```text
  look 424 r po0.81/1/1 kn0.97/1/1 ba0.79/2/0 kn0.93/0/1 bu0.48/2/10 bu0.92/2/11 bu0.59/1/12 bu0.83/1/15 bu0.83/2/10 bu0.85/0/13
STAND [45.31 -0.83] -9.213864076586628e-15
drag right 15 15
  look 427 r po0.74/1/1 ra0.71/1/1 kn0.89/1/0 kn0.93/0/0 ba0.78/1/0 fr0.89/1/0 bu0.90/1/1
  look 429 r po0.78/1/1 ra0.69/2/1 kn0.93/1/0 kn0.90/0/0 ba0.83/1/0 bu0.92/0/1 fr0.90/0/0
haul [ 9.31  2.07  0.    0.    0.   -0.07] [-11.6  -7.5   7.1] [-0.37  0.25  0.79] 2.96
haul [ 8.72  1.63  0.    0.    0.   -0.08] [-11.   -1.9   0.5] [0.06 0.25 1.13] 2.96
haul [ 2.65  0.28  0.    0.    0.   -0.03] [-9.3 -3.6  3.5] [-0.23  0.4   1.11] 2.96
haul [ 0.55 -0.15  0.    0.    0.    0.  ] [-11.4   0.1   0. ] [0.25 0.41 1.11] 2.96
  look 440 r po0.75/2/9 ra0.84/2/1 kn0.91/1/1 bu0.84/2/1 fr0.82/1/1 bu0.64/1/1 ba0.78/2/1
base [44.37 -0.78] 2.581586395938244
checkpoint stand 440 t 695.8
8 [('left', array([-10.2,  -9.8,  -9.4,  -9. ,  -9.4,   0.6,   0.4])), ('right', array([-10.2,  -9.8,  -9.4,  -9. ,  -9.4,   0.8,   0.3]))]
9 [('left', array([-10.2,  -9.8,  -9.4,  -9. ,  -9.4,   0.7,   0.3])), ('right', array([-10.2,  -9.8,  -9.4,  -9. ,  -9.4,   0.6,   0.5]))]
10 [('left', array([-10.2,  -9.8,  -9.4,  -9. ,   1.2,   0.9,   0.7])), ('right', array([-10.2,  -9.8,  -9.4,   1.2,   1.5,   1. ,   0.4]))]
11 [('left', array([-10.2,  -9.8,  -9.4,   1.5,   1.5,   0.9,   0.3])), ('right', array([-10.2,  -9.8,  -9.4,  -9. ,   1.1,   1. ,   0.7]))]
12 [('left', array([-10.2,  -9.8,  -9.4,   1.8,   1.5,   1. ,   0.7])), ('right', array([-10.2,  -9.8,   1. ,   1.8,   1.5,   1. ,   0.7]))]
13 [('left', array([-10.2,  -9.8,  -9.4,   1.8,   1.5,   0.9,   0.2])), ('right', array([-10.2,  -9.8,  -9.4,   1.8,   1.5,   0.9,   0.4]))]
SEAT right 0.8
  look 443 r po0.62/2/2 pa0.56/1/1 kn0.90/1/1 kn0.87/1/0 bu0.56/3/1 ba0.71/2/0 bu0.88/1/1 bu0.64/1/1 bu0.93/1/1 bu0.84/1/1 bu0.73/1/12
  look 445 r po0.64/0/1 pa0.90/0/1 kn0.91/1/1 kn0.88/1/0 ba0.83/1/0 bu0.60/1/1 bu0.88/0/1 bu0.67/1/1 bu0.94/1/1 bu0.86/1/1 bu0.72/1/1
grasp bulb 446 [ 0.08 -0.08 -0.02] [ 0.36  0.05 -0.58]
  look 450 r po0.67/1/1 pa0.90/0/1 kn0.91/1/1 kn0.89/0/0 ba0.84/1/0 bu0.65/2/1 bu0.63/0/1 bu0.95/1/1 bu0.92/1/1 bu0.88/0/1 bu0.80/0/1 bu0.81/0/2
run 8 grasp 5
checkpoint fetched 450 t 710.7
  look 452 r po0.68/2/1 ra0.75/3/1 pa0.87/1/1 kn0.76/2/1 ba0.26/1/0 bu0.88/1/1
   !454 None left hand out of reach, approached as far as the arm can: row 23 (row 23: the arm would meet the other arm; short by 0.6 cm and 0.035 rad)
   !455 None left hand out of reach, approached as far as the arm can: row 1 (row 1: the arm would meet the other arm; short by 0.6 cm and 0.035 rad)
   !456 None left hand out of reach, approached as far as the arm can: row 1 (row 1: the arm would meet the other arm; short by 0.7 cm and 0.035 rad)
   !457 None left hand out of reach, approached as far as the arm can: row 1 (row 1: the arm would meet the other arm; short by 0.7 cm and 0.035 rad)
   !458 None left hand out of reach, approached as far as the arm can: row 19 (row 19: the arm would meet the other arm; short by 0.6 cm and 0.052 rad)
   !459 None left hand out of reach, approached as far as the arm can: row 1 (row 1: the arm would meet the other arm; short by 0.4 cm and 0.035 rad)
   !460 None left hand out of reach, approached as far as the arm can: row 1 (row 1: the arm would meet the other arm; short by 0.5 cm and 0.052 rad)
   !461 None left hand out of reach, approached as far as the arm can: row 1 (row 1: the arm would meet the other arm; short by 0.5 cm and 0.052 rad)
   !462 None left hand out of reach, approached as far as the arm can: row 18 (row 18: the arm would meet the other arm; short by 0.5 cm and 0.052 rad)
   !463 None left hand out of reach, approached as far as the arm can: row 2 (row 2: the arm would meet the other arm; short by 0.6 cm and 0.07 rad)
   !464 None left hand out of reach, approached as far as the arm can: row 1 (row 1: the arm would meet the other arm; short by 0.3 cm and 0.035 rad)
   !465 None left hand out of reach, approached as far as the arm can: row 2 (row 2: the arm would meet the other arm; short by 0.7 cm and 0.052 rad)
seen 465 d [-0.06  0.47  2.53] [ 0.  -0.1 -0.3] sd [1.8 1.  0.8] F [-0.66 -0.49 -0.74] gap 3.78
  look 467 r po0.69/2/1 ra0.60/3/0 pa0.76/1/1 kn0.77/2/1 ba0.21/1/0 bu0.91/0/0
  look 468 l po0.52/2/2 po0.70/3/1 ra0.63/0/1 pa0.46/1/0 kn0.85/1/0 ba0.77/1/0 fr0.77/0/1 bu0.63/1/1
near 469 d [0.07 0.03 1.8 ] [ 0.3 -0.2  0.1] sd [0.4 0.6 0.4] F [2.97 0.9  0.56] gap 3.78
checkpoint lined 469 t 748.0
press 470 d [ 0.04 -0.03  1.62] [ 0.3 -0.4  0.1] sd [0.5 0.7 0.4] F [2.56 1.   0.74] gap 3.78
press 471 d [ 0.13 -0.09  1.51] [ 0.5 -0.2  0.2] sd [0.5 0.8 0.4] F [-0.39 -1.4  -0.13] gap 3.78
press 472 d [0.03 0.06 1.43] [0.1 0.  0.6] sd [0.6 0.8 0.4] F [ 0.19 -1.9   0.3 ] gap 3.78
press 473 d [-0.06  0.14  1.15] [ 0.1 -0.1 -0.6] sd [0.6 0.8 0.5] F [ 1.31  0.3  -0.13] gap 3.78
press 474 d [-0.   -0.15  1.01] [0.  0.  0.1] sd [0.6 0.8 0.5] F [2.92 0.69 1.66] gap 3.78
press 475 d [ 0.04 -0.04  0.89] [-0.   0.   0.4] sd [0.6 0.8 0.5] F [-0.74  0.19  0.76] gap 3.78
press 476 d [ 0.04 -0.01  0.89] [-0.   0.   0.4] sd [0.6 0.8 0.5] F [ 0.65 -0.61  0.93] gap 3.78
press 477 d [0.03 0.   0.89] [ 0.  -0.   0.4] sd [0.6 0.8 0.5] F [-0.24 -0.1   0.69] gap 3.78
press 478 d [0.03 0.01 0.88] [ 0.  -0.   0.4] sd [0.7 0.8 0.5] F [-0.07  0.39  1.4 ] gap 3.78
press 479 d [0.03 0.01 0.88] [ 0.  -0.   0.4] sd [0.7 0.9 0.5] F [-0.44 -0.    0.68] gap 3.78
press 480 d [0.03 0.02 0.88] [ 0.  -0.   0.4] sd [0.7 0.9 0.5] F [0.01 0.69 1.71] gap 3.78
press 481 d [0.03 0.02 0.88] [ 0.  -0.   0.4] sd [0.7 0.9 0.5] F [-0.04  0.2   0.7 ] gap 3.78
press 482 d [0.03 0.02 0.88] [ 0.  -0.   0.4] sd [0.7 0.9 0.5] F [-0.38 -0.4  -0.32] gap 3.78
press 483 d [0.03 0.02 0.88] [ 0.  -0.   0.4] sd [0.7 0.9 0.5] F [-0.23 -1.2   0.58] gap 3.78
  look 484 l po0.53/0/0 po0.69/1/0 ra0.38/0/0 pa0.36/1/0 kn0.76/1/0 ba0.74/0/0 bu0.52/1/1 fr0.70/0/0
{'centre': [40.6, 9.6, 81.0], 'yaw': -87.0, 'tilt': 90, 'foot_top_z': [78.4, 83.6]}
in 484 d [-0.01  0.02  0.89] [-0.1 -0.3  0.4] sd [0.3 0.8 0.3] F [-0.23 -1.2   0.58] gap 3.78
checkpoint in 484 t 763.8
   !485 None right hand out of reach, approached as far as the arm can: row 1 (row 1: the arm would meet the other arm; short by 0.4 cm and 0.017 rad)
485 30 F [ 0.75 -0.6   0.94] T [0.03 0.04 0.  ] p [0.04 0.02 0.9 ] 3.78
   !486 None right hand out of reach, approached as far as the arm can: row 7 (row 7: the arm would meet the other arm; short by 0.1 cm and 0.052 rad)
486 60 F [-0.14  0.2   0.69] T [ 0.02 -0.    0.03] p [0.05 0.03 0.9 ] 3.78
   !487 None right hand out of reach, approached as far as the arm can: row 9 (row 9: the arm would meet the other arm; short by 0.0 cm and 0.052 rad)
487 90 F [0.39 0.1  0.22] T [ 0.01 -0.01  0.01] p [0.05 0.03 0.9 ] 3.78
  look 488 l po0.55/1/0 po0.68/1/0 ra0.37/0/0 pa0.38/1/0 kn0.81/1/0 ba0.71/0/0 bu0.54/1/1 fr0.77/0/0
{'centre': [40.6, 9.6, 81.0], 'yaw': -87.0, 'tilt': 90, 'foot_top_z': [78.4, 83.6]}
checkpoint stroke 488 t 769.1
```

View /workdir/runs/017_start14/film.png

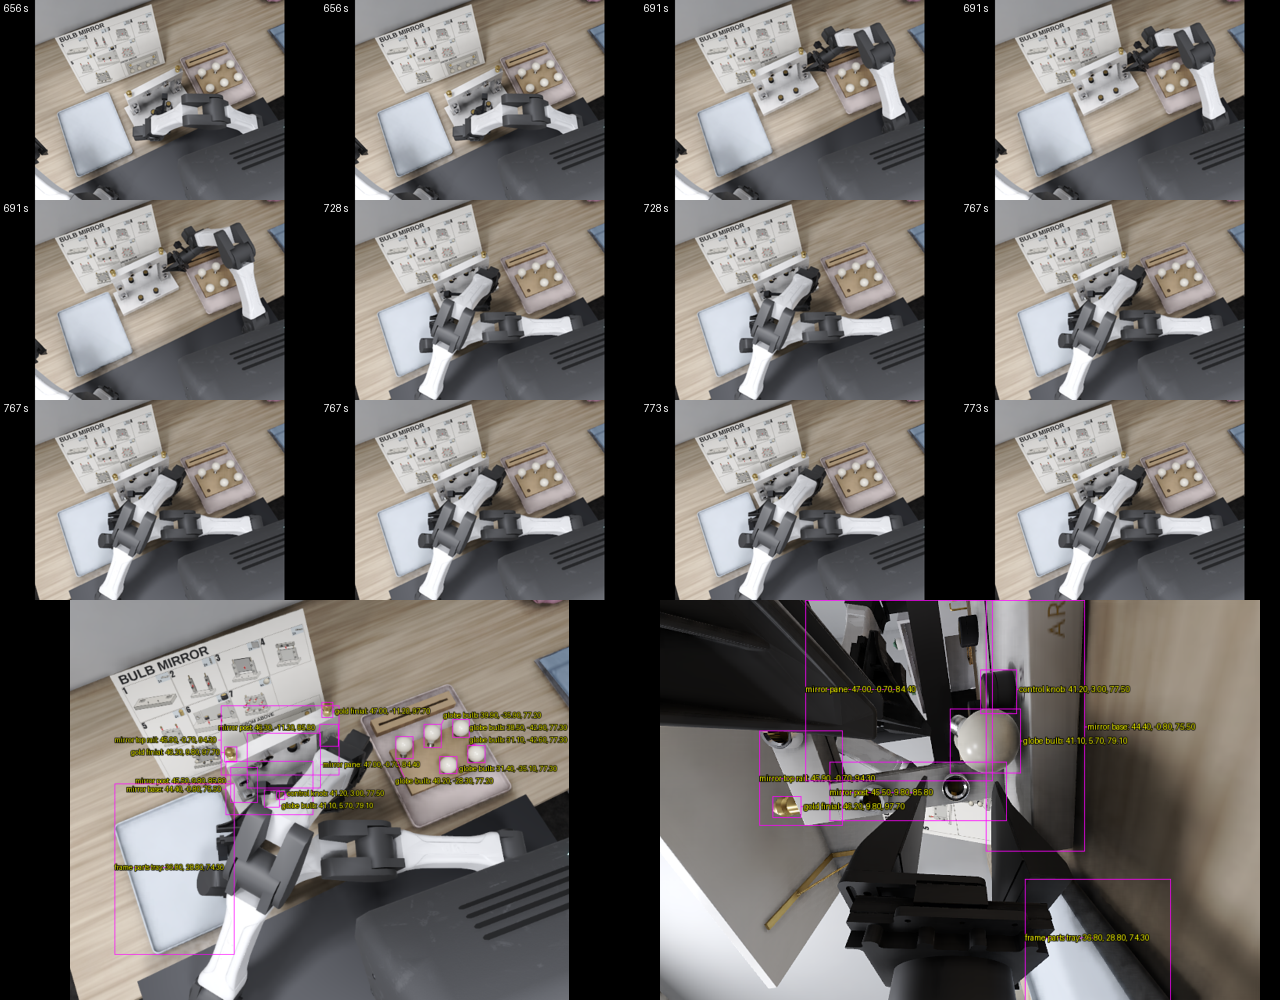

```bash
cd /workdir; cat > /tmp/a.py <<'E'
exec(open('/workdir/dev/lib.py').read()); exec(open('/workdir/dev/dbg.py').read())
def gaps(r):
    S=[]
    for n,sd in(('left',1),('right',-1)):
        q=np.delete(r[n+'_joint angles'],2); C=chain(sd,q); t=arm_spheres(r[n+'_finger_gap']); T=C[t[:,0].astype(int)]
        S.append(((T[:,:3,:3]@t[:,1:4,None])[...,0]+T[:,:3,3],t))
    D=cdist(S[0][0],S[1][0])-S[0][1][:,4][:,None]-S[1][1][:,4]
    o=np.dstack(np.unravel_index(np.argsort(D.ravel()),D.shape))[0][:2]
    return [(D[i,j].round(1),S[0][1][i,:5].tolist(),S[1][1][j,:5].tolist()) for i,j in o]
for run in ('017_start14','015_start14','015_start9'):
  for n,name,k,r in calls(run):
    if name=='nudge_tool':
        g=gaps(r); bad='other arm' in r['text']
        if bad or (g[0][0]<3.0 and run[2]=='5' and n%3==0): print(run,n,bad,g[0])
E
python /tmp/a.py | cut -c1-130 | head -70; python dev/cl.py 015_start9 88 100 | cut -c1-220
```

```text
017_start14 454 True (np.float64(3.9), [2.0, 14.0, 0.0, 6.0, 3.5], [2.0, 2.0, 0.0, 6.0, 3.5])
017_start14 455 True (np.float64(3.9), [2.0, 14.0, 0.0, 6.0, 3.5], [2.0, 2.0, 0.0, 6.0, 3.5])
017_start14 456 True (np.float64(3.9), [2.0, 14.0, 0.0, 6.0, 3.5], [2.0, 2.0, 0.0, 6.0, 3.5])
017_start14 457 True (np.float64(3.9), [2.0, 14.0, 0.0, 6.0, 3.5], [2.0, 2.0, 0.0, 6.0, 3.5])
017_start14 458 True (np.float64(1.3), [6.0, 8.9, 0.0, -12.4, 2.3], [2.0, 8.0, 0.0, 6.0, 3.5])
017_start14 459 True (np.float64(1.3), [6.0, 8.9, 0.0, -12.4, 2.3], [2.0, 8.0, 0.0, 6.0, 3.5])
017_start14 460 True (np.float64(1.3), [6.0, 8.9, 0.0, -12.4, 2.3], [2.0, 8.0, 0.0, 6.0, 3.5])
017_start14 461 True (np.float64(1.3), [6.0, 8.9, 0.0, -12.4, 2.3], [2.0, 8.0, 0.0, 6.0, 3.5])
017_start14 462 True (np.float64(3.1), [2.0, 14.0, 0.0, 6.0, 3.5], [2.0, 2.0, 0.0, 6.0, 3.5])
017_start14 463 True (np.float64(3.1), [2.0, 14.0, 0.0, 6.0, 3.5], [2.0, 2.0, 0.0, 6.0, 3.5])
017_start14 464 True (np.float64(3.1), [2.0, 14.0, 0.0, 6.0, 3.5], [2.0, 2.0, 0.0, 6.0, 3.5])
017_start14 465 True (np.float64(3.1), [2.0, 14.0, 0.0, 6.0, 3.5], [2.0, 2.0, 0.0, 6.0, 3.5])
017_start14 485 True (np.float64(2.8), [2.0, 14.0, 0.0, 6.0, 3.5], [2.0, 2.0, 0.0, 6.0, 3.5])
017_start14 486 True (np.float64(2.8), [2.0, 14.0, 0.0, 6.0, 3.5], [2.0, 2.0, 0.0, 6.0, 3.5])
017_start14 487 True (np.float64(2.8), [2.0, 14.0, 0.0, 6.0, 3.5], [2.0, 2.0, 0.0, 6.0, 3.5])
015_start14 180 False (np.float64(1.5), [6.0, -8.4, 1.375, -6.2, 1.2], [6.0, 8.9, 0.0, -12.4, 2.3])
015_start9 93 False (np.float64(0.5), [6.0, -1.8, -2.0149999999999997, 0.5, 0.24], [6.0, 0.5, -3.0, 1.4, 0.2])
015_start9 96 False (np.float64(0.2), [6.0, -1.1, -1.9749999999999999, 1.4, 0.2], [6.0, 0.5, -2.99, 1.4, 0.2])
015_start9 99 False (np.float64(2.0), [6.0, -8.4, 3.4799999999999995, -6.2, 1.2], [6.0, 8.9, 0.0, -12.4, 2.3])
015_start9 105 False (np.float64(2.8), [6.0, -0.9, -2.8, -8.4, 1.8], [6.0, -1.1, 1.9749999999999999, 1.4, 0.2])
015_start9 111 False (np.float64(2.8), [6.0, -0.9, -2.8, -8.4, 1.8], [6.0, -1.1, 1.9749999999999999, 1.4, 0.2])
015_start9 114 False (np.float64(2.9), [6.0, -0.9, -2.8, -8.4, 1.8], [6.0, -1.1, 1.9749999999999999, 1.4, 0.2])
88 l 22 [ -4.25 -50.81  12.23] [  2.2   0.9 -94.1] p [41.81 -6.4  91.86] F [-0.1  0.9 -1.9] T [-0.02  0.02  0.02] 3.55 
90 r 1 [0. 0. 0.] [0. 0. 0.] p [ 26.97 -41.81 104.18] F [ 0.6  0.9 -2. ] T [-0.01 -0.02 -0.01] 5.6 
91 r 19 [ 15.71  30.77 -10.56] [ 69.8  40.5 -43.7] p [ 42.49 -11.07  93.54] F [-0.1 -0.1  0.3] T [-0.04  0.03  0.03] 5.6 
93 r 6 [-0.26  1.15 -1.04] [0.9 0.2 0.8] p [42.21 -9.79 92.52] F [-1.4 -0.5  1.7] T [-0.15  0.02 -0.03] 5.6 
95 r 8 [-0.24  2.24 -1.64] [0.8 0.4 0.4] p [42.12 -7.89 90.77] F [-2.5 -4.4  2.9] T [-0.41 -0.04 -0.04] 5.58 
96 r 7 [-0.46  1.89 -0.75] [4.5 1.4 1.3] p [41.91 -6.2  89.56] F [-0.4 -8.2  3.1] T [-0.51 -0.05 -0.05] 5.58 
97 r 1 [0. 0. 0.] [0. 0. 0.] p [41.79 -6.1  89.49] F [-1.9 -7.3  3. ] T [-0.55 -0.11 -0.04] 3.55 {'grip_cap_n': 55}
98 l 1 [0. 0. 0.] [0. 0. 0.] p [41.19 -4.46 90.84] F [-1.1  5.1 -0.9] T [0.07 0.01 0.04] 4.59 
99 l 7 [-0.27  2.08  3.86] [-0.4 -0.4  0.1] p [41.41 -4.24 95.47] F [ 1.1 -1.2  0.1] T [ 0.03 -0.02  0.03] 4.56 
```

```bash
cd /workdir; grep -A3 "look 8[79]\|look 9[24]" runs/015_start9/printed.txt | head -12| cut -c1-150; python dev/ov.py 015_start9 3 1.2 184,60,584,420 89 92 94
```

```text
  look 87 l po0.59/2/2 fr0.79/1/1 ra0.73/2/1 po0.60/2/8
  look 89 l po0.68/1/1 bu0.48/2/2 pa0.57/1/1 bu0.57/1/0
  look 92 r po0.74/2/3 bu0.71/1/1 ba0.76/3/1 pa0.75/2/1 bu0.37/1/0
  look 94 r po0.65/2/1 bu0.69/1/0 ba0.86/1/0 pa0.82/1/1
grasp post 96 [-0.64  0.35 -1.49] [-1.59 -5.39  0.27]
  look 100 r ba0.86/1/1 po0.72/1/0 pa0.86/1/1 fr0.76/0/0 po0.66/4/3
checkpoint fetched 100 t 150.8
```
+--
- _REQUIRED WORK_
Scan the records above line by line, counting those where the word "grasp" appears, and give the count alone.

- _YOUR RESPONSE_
3